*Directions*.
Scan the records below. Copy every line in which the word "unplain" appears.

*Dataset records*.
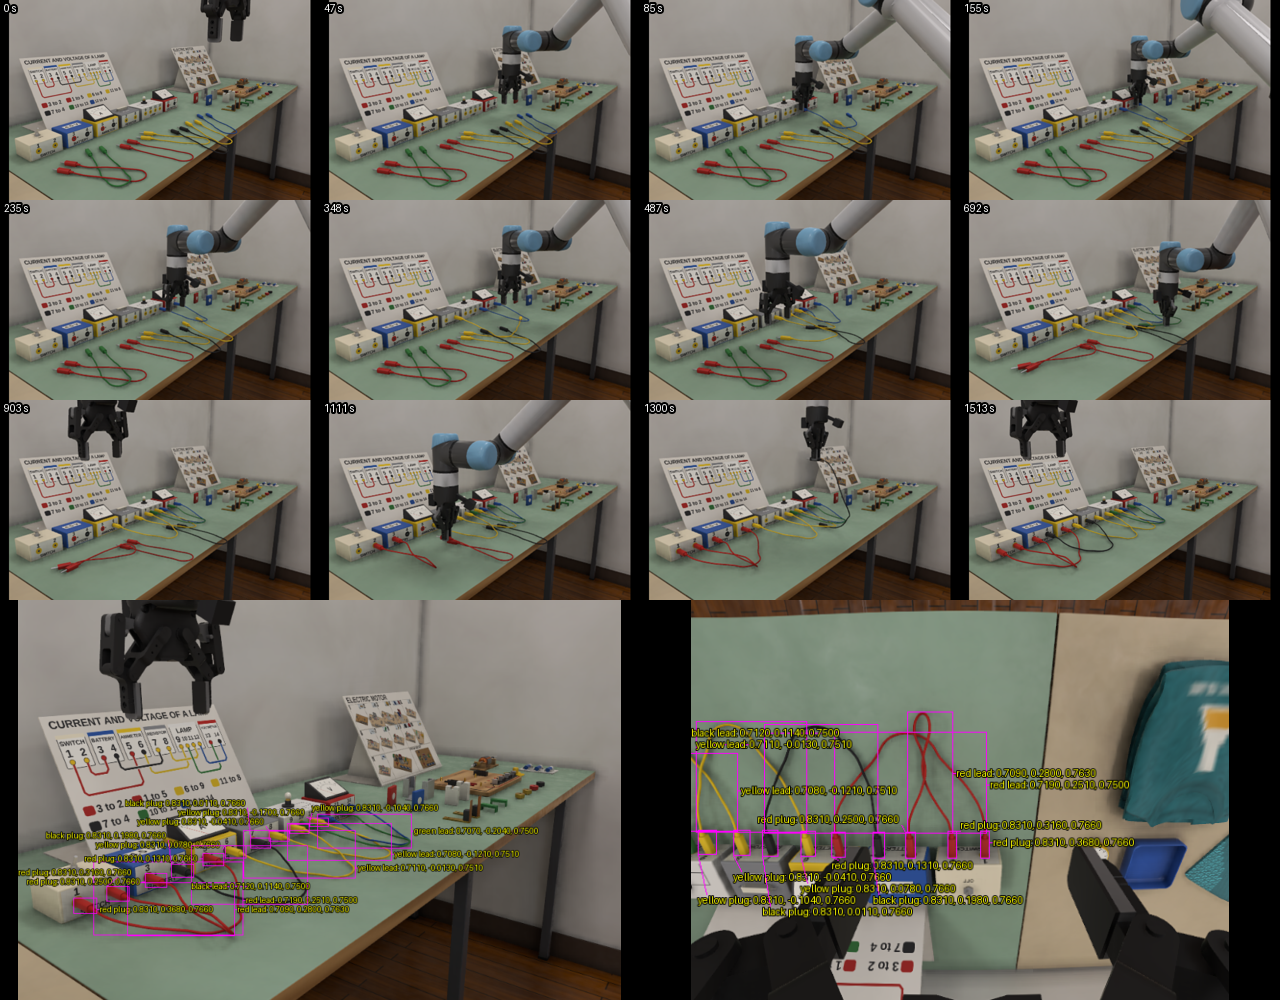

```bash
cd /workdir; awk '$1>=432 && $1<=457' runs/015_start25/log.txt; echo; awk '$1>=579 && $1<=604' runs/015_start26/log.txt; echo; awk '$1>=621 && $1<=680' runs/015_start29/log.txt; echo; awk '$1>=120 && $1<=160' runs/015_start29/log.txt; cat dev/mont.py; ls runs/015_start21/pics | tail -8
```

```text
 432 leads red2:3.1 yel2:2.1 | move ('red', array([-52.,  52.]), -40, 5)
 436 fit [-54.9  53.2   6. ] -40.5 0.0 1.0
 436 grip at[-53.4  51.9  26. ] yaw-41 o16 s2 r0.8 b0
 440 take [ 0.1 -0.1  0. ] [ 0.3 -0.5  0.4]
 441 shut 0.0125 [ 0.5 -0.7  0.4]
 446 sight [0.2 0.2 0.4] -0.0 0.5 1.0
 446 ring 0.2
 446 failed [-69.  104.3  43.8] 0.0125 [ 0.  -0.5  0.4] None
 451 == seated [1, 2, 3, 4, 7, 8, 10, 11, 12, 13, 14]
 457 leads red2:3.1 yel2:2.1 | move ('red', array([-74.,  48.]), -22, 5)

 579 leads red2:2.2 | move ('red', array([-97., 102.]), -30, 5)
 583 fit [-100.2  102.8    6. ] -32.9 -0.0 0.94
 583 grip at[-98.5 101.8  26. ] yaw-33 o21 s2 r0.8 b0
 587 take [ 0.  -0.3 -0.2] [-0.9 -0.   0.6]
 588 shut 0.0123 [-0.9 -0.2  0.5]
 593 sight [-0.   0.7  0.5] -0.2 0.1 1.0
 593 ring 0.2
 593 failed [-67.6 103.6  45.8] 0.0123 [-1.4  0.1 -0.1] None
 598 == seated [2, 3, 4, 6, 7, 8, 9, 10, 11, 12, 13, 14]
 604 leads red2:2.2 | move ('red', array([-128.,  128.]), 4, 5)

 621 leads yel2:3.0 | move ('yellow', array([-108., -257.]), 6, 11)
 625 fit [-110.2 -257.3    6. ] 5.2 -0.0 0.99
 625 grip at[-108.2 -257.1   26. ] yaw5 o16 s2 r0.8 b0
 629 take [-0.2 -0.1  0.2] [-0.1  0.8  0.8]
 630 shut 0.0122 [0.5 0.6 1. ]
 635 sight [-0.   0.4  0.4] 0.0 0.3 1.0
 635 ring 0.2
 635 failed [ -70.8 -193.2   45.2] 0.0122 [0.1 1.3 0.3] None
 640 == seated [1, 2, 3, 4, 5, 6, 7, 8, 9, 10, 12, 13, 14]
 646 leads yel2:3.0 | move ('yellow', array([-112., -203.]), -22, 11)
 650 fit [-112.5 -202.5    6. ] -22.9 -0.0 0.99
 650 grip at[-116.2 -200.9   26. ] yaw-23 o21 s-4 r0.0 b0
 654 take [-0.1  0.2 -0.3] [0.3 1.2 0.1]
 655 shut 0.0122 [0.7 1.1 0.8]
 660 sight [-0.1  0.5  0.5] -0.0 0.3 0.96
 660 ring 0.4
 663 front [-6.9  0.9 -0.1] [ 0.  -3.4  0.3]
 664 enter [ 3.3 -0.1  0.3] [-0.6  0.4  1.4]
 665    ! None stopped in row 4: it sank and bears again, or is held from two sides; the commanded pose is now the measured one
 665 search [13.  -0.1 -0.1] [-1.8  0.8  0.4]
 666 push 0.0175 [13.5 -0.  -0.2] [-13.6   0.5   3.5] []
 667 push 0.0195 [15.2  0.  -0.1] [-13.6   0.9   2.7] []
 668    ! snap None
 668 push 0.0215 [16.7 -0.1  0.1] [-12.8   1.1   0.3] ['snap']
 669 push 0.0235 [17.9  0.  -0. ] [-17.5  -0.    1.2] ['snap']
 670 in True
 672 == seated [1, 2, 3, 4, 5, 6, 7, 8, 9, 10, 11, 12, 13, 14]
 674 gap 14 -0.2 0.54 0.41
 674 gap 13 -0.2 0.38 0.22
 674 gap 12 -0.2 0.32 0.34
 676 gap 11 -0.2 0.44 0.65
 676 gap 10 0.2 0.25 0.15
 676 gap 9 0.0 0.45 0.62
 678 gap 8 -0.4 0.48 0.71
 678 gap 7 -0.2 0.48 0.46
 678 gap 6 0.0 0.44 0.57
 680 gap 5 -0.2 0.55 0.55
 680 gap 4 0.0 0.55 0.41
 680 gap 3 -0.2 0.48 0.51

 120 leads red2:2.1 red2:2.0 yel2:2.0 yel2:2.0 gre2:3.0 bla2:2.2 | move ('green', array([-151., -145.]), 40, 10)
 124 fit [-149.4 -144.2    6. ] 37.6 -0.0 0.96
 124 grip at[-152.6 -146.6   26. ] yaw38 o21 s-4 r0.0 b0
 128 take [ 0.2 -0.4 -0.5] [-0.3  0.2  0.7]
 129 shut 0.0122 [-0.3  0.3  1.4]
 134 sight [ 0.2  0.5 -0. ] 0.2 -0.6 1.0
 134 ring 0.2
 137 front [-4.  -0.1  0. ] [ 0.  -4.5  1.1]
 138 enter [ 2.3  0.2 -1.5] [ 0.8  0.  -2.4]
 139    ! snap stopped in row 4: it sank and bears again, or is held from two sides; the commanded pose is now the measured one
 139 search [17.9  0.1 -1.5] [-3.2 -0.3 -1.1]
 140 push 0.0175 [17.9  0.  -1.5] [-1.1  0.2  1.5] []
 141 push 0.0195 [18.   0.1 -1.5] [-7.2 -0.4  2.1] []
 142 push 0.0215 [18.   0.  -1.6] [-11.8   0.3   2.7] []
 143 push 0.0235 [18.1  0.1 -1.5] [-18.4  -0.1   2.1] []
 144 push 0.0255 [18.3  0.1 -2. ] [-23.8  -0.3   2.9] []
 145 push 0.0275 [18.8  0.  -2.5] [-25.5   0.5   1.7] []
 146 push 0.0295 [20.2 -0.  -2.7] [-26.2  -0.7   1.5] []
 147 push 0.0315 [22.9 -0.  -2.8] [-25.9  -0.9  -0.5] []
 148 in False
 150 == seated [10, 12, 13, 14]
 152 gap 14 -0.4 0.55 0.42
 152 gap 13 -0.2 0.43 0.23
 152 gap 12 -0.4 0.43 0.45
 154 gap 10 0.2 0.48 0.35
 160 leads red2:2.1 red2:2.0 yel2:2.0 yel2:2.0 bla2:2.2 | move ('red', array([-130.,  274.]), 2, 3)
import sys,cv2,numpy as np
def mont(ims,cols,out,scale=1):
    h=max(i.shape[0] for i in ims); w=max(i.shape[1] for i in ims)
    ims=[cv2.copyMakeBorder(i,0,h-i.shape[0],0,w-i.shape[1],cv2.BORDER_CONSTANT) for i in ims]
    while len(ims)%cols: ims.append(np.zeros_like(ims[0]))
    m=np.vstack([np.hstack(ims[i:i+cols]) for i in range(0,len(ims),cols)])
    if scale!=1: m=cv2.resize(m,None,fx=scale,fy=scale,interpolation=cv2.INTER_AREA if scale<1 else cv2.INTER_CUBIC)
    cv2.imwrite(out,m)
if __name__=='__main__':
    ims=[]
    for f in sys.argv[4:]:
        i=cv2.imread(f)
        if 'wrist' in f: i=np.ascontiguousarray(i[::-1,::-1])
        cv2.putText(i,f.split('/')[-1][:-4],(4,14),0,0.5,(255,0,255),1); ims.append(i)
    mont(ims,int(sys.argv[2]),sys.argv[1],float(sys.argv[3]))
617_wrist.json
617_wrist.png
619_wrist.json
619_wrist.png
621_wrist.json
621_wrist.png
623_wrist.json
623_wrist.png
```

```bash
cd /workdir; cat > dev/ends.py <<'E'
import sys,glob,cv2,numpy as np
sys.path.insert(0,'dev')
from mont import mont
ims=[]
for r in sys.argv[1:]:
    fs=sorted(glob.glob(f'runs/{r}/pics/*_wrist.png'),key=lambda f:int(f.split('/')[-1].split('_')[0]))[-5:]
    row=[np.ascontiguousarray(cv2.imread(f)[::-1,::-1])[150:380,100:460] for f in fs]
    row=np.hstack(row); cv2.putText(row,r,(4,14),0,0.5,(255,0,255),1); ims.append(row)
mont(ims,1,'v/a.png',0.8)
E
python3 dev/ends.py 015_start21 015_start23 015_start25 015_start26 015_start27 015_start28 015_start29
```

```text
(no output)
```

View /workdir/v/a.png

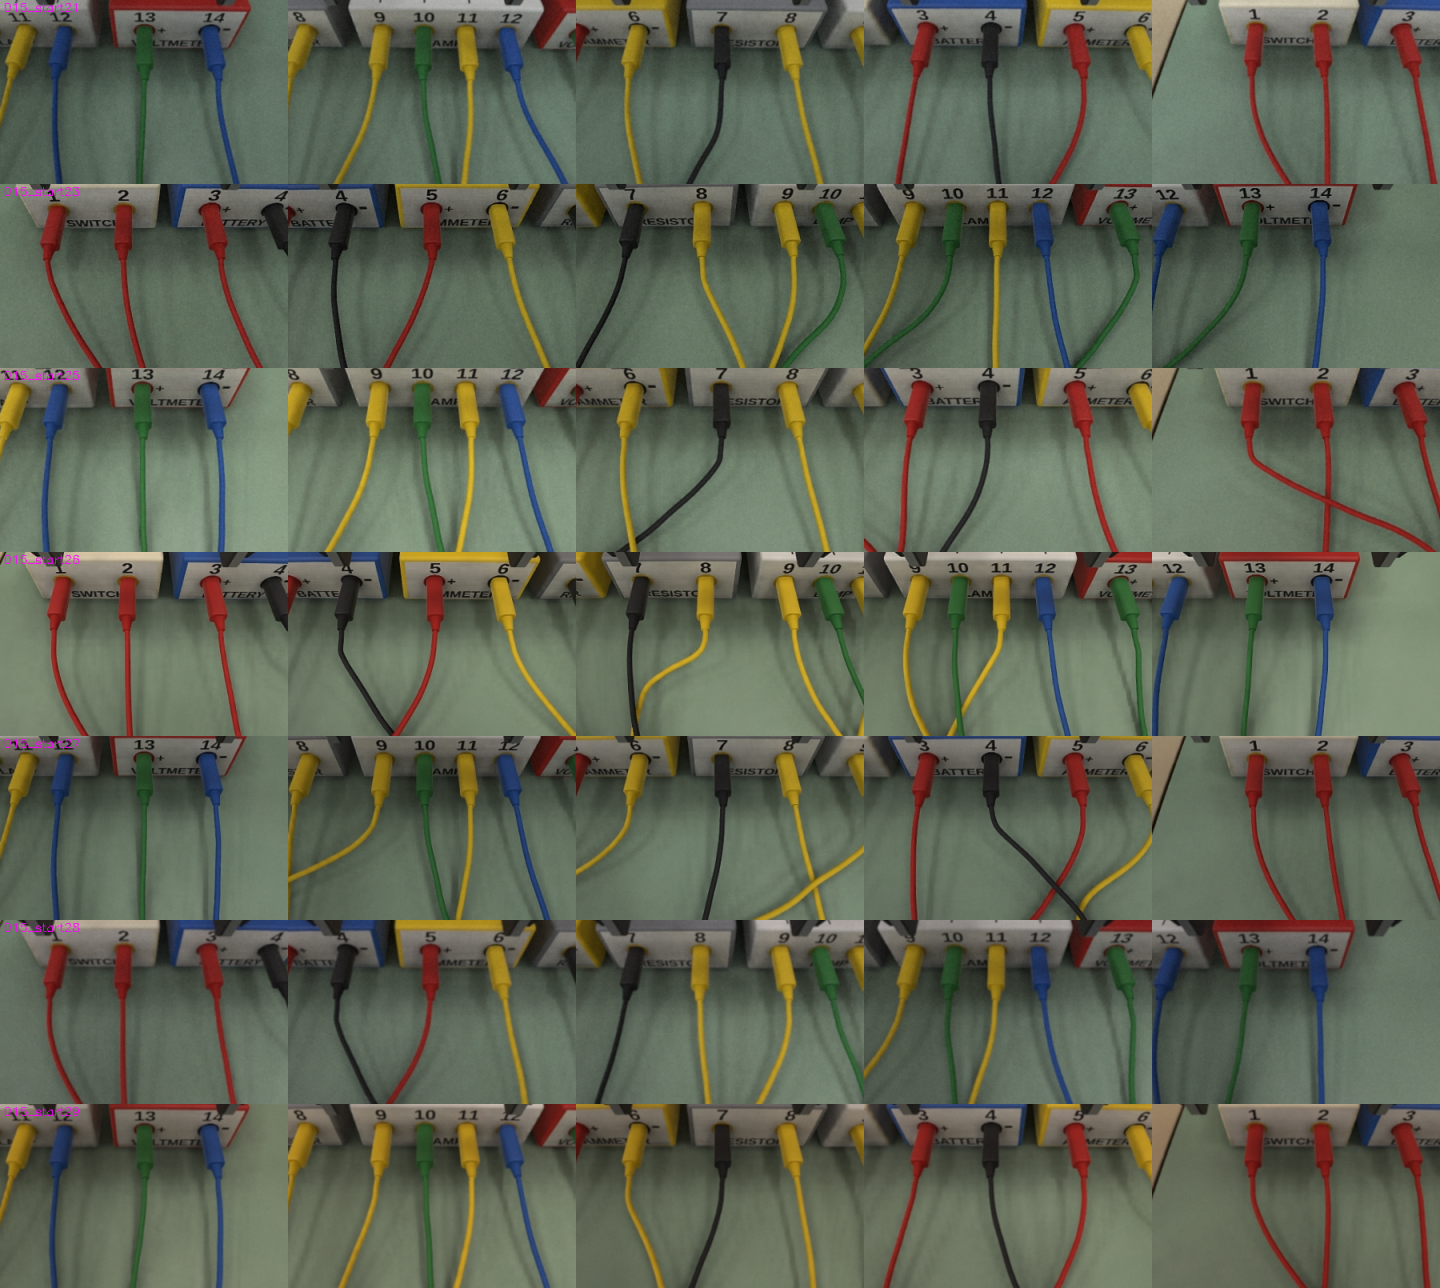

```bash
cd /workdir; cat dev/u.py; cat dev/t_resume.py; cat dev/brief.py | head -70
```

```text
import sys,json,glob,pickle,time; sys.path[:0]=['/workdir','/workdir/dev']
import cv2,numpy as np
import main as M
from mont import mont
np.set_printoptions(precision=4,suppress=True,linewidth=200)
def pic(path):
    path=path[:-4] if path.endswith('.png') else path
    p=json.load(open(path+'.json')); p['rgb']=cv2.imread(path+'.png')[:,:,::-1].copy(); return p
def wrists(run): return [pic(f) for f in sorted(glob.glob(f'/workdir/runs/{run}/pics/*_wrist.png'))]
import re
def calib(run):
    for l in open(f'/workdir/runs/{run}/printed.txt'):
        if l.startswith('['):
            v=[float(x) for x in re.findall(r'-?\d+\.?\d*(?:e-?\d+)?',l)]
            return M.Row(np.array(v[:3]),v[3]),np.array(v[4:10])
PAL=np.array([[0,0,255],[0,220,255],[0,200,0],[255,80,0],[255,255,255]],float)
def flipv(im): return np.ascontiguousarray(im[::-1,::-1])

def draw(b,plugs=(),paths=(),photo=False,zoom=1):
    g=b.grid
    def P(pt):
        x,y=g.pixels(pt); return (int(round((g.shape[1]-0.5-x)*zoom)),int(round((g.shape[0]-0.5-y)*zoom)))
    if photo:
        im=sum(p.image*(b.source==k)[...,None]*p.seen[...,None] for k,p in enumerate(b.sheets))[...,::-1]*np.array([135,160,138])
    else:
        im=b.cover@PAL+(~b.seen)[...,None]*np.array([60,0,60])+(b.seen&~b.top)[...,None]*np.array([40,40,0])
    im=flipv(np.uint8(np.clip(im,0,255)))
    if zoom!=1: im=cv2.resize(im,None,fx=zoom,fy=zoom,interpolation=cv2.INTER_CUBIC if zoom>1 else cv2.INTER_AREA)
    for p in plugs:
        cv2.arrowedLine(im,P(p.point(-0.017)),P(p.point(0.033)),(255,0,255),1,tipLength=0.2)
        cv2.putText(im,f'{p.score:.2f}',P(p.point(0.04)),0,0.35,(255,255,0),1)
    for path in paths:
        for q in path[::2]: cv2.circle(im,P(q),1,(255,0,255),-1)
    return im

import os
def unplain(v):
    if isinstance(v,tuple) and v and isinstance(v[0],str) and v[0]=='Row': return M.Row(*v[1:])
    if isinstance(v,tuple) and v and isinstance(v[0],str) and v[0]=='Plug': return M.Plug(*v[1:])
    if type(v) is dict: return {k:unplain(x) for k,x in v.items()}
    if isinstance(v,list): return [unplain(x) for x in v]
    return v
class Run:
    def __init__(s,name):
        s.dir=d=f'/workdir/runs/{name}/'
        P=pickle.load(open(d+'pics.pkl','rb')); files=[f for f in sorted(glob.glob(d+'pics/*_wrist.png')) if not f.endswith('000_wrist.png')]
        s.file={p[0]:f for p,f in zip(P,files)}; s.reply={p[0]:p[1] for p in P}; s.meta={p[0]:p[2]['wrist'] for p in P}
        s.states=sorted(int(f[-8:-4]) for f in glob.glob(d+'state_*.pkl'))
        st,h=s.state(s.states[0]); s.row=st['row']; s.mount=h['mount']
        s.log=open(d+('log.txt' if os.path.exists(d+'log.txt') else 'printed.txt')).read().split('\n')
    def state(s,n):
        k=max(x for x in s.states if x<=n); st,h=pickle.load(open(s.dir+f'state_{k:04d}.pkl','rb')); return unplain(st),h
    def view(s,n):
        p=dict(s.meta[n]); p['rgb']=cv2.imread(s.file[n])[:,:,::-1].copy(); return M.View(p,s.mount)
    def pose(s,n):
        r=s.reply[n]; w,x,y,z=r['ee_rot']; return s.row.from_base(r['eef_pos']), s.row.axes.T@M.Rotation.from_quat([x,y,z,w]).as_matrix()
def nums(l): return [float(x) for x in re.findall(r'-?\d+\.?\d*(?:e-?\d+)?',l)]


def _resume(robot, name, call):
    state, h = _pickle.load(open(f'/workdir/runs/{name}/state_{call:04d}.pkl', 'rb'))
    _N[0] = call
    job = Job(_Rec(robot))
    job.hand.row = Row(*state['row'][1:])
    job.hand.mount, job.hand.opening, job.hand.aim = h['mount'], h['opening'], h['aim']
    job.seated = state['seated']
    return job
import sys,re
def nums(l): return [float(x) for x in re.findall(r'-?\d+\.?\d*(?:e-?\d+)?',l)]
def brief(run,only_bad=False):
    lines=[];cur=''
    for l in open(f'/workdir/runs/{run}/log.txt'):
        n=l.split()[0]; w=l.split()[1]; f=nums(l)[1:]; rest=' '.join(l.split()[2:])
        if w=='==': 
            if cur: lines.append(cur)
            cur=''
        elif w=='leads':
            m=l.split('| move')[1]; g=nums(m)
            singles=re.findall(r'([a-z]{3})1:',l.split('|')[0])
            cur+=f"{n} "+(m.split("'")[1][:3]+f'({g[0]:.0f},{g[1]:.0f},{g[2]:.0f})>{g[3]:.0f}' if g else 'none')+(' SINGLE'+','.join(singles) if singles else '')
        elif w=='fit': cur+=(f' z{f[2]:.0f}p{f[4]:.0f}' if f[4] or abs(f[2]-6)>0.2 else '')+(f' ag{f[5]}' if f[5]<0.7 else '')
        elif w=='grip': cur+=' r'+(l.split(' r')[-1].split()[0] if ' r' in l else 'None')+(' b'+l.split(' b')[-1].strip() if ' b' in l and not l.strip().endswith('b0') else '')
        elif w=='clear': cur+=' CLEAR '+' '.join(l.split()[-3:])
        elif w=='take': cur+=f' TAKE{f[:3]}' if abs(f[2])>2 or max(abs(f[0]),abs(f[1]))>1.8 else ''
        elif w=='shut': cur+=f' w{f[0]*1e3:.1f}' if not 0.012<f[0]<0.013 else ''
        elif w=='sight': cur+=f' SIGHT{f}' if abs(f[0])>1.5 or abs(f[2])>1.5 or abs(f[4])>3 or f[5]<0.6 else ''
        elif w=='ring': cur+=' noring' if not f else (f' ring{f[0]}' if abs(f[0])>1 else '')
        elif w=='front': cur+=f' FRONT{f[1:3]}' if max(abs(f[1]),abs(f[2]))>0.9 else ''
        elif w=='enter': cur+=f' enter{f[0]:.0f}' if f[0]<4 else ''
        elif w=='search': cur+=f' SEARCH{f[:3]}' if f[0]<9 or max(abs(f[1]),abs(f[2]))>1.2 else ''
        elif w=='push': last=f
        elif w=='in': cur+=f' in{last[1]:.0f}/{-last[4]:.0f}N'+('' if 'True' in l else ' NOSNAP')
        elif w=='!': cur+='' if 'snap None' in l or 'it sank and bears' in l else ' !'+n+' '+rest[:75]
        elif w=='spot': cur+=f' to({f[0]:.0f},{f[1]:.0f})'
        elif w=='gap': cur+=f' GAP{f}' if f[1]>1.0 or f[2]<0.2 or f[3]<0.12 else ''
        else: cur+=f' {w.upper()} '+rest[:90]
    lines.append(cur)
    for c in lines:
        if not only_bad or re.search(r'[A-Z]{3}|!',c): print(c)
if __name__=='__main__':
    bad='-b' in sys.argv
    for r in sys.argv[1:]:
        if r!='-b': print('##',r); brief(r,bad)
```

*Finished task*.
def unplain(v):
    if type(v) is dict: return {k:unplain(x) for k,x in v.items()}
    if isinstance(v,list): return [unplain(x) for x in v]
        k=max(x for x in s.states if x<=n); st,h=pickle.load(open(s.dir+f'state_{k:04d}.pkl','rb')); return unplain(st),h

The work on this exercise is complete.